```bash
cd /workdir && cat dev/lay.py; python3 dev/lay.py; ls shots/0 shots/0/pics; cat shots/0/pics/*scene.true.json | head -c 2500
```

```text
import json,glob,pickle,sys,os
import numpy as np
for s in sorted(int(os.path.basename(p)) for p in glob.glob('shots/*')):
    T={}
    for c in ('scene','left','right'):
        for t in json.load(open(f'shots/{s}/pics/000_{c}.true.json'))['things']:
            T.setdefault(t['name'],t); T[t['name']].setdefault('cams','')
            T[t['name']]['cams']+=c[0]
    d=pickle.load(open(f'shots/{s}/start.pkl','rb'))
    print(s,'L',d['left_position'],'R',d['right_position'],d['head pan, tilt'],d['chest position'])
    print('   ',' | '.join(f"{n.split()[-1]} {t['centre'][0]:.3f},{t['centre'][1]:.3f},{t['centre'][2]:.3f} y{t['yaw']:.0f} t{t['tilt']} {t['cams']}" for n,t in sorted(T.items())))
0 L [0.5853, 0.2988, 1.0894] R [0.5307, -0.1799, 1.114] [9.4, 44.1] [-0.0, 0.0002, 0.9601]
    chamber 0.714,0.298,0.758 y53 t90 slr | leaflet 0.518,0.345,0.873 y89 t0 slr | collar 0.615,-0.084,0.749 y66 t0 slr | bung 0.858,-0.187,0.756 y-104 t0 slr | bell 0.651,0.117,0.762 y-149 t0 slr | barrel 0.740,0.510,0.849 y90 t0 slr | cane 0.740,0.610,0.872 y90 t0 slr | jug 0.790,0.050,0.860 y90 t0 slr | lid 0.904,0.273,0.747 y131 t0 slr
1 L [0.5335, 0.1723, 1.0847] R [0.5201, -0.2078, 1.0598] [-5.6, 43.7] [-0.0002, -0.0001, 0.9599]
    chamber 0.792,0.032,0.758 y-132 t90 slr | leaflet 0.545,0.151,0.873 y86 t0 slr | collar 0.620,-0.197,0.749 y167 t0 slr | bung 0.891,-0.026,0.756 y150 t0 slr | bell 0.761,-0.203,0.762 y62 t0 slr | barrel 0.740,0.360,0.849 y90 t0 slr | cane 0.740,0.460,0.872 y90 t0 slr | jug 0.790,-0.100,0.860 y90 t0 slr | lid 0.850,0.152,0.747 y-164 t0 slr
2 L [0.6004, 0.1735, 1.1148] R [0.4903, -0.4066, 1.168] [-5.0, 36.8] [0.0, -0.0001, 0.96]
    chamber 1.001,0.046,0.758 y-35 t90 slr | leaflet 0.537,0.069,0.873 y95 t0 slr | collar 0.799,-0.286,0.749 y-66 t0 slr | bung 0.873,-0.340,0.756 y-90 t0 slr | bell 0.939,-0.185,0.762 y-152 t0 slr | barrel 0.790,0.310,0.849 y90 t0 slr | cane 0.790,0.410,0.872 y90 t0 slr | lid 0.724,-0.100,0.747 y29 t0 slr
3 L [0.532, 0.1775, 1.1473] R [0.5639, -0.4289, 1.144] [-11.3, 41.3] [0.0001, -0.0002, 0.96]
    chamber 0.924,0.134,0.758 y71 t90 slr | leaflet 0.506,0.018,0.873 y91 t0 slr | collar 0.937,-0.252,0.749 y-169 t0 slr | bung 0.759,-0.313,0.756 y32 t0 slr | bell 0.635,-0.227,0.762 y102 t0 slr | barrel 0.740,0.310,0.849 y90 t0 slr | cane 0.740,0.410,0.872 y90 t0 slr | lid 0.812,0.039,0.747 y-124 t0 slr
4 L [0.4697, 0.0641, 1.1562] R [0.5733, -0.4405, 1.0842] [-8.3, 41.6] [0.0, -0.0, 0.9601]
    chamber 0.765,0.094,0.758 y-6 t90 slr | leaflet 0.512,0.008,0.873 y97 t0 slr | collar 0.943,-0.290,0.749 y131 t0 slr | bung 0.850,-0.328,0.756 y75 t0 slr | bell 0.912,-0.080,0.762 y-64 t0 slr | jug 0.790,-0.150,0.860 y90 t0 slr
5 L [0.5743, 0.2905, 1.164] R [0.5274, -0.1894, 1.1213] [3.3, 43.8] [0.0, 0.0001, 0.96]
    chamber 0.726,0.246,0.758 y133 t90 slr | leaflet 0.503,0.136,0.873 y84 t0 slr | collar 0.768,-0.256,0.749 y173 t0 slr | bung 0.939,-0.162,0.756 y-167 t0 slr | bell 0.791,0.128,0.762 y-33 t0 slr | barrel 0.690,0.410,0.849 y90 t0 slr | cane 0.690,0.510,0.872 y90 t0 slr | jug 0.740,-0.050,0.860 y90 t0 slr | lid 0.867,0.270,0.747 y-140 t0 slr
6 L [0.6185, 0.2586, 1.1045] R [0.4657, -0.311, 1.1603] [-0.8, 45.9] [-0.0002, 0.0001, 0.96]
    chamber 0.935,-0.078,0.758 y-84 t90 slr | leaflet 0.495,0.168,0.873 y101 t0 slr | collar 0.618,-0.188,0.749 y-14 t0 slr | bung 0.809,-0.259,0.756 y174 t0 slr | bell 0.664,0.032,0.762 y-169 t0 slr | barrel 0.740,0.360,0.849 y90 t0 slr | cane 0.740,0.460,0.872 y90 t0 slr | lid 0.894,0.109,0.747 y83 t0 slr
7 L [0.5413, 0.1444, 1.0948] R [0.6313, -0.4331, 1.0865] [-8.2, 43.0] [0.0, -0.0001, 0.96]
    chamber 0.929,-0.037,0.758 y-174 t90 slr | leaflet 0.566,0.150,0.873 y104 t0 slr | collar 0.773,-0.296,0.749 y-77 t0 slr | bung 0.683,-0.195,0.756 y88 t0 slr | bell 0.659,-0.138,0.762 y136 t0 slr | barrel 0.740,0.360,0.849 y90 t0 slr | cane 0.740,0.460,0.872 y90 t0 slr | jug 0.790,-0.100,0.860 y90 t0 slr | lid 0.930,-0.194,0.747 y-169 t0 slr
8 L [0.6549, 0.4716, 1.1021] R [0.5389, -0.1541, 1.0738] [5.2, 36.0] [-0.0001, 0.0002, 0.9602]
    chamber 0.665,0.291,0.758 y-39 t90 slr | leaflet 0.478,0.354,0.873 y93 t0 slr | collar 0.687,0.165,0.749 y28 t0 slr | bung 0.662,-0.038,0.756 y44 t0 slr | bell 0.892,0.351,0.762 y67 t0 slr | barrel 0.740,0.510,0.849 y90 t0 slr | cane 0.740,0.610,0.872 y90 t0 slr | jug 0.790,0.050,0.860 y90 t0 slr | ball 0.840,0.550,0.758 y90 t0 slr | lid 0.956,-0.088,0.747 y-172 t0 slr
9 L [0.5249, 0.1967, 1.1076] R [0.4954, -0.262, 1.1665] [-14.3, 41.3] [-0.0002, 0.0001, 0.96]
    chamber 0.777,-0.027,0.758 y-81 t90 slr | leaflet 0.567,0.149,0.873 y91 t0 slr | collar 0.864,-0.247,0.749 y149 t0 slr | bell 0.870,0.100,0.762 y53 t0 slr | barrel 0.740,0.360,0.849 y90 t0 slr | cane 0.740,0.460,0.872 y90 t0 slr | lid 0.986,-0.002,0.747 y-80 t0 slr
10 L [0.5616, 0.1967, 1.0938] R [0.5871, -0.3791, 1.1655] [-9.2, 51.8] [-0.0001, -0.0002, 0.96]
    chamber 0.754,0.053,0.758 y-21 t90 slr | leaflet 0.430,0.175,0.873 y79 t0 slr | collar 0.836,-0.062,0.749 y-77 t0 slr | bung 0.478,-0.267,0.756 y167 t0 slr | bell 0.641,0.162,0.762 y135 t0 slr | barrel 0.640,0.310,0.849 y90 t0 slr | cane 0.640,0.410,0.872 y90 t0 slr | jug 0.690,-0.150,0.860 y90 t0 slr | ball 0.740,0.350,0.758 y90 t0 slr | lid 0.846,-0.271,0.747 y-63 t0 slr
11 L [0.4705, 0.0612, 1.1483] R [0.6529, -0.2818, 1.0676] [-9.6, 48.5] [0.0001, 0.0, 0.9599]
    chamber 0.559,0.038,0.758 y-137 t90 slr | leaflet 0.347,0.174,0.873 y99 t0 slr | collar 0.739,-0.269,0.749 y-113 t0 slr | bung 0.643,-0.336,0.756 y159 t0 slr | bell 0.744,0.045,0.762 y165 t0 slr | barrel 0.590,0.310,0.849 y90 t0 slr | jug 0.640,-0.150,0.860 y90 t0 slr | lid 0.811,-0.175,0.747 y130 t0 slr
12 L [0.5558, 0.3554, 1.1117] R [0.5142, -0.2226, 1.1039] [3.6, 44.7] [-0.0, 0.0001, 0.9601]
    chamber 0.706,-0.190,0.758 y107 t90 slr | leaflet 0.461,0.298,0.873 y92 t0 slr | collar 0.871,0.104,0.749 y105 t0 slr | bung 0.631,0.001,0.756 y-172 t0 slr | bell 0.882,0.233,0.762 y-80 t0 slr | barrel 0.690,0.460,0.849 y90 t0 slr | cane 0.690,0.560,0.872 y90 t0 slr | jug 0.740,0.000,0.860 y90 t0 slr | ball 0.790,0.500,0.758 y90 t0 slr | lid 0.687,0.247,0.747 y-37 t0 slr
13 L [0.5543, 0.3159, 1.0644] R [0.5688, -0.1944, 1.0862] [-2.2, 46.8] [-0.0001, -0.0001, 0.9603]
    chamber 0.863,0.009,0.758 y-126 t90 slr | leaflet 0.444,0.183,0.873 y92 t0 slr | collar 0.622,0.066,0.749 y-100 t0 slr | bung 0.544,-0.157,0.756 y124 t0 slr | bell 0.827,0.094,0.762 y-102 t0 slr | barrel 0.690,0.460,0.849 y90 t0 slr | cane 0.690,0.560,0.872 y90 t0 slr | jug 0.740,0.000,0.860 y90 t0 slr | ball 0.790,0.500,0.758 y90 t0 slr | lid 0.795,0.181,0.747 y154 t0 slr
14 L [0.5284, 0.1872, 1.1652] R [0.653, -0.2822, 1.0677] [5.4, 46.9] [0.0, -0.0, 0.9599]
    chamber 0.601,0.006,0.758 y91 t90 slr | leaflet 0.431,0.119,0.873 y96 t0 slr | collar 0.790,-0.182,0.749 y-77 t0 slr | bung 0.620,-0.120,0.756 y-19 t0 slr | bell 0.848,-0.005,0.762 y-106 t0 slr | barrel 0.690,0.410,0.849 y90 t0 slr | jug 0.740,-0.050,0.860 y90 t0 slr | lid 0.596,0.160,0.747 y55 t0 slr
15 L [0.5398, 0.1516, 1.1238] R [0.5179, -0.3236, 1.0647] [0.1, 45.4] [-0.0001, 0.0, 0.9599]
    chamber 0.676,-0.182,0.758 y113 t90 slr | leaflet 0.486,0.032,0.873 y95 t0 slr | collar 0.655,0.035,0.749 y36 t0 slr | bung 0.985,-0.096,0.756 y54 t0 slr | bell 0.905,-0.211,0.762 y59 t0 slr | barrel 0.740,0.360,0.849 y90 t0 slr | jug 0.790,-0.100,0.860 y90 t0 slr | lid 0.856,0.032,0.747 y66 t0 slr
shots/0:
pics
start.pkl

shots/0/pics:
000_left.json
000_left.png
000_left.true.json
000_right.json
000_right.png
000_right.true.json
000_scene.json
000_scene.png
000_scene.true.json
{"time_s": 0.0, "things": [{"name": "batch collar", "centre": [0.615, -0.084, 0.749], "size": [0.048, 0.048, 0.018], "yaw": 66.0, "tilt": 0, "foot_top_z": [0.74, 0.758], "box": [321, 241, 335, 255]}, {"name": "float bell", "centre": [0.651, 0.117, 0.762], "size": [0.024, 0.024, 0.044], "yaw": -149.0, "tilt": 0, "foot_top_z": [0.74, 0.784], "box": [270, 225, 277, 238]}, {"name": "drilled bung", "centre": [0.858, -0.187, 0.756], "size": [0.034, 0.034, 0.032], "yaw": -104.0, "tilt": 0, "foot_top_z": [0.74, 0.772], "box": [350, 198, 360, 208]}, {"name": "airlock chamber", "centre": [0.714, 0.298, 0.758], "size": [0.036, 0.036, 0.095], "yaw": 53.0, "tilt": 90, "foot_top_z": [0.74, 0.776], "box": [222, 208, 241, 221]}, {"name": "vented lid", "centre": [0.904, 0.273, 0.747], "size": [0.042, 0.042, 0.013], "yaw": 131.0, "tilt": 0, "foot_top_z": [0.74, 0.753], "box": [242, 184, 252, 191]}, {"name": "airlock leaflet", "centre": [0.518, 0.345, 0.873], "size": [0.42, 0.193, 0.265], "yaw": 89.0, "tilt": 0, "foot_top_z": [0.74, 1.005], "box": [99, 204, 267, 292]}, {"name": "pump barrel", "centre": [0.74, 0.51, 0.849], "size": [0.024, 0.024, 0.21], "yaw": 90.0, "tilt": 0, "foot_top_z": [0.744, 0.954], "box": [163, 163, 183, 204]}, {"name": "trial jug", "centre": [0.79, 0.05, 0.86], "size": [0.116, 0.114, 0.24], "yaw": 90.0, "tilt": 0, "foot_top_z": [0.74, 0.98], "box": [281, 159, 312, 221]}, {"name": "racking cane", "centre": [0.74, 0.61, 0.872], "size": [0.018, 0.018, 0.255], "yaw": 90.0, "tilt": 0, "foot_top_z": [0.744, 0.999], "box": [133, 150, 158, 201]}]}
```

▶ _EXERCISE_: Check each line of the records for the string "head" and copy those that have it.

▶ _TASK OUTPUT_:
cd /workdir && cat dev/lay.py; python3 dev/lay.py; ls shots/0 shots/0/pics; cat shots/0/pics/*scene.true.json | head -c 2500
    print(s,'L',d['left_position'],'R',d['right_position'],d['head pan, tilt'],d['chest position'])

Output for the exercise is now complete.